Acculturative Stress and Social Support among Korean and Indian Immigrant Adolescents in the United States

Article excerpt

This study examined acculturative stress and its relationship with social support among Korean and Indian immigrant adolescents. The data were collected from 165 Korean and Indian adolescents using the Acculturation Scale for Asian American Adolescents and Social Support Scale. Findings show that respondents experience low to moderate level of acculturative stress. Social support activities reduce the level of acculturative stress. Social support from parents is the most important predictive factor in determining the level of acculturative stress. These findings not only contribute to social work education and practice but also increase cultural sensitivity and awareness in working with these populations.

Keywords: Acculturative stress, Social support, Korean adolescents, Indian adolescents


Asian Indians and Koreans represent two of the fastest growing immigrant groups in the United States. According to current census data, approximately, 11.7 million Asians live in the U.S. of which 2.2 million are Asian Indians and 1.2 million are Koreans. As these groups become part of the U.S. society, there is a great need to understand how Korean and Indian immigrant families and their children adapt to the U.S. and the problems they encounter in this process. Although most immigrants from both Korea and India adapted to their new environment, several studies show that they also retained their traditional cultural traits, beliefs, values and mores (Dasgupta, 1998; Saran, 1985; Segal, 1991; Sodowsky & Carey, 1987; Hurh & Kim, 1990; Kim, 1997).

The process of acculturation or adapting to the new culture was once perceived as the immersion of immigrants into the new culture. However, current acculturation models focus on the selective and multidimensional nature of the immigrant experience and process. Some researchers argue that immigrants do not simply shed their old or native values for new ones, but rather select, shift and modify to adapt to the new environment (Buriel, 1993; Mendoza, 1989). Despite differing views, there is general consensus among researchers that acculturation is a learning process whereby at least some of the cultural patterns of the host country are adopted (Khairullah & Kairullah, 1999; Choi, 1997; Kang, 1996). Integration and assimilation are closely related constructs identified by researchers in the continuum of acculturation process. According to Berry (2003), integration is valuing one's own culture while at the same time interacting with the host culture. Assimilation, on the other hand, is giving up one's original culture in favor of the host culture.

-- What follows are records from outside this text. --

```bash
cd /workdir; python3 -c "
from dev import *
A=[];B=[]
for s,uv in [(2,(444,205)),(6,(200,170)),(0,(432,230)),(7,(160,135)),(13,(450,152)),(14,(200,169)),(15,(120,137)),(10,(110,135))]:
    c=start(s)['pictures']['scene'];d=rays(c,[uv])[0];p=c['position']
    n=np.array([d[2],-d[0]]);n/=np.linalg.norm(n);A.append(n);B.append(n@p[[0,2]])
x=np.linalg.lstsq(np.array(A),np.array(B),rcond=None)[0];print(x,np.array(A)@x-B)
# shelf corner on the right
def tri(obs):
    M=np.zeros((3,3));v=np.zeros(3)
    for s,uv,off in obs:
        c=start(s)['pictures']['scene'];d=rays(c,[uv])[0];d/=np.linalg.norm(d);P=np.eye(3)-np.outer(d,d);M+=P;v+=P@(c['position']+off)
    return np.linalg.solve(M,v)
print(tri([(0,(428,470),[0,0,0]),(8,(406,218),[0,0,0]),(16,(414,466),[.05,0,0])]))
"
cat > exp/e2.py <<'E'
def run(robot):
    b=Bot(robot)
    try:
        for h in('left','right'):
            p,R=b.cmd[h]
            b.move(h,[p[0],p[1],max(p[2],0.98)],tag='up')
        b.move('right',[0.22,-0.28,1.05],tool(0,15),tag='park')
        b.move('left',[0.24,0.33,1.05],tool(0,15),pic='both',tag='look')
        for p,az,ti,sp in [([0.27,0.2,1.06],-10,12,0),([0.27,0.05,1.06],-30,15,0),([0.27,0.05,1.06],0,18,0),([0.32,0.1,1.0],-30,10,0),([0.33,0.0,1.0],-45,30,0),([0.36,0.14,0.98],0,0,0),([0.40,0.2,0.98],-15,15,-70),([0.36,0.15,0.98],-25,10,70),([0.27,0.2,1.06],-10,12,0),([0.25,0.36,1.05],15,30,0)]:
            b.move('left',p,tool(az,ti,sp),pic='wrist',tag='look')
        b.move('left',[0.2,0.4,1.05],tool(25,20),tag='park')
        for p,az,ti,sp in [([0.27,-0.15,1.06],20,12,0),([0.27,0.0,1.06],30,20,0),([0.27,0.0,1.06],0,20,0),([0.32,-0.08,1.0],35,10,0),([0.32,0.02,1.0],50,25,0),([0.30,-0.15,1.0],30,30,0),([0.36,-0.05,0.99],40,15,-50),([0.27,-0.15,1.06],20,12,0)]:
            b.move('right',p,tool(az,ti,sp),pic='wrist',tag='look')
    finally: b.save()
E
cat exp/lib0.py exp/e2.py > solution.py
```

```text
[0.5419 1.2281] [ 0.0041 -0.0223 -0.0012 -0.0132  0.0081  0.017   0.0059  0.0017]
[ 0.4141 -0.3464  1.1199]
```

In the process of learning to adapt to the new culture, individuals, families and groups experience substantial stress which researchers label as acculturative stress. The acculturative stress framework has been conceptualized for immigrants (Thomas, 1995) and refugee populations (Williams and Berry, 1991). It has also been empirically tested among immigrant populations such as Latinos (Chavez et al., 1997; Gil and Vega, 1996; Hovey and King, 1996), Haitians (Chrispin, 1998), and Asians (Choi, 1997; Kang, 1996; Noh and Avison, 1996; Das, 2002; Farver, Bhadha, and Narrang, 2002; Fuligni, 2001; Ghuman, 1997; Khairullah and Kairulla, 1999) in the United States and in Europe (Sam and Berry, 1995). Results of studies of acculturative stress have varied widely in the level of difficulties found in immigrant groups. Early views were that culture contact and change inevitably led to stress (Berry & Annis, 1974). However, the current view is that the level of stress depends on a number of factors such as acculturation attitudes, phase of acculturation, and cultural pluralism in the host society (Krishnan & Berry, 1992). Immigrants who feel marginalized and maintain a separation from both their ethnic culture and the host culture tend to be highly stressed. Two major sources of psychological stress experienced by children from immigrant families are pressure from peers to reject their own cultural identity and values in order to assimilate into the mainstream culture and pressure from parents and other adults to conform to ethnic/cultural norms and traditions (Chrispin, 1998). …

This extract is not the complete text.